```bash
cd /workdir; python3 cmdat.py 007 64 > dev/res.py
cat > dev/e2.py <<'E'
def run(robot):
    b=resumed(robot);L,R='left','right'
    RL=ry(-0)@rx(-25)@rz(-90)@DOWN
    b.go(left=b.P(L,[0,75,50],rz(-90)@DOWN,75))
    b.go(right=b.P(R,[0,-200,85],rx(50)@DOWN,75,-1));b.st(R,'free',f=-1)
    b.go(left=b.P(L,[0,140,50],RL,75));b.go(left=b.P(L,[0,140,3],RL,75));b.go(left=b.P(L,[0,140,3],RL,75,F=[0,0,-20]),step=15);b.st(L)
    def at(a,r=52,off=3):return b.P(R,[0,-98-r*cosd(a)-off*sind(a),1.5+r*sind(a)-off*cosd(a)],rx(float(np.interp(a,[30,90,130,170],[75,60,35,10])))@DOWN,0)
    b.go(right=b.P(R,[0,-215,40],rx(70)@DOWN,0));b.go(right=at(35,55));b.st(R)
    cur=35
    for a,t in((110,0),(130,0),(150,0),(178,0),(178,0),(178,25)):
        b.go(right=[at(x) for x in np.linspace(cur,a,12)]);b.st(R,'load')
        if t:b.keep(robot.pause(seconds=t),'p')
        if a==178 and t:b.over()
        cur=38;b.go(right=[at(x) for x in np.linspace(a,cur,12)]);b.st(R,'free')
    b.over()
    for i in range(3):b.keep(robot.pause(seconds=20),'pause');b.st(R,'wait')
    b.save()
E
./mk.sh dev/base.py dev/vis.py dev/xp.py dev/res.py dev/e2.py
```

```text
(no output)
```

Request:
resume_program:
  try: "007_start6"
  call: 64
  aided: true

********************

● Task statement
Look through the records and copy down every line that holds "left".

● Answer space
    b=resumed(robot);L,R='left','right'
    b.go(left=b.P(L,[0,75,50],rz(-90)@DOWN,75))
    b.go(left=b.P(L,[0,140,50],RL,75));b.go(left=b.P(L,[0,140,3],RL,75));b.go(left=b.P(L,[0,140,3],RL,75,F=[0,0,-20]),step=15);b.st(L)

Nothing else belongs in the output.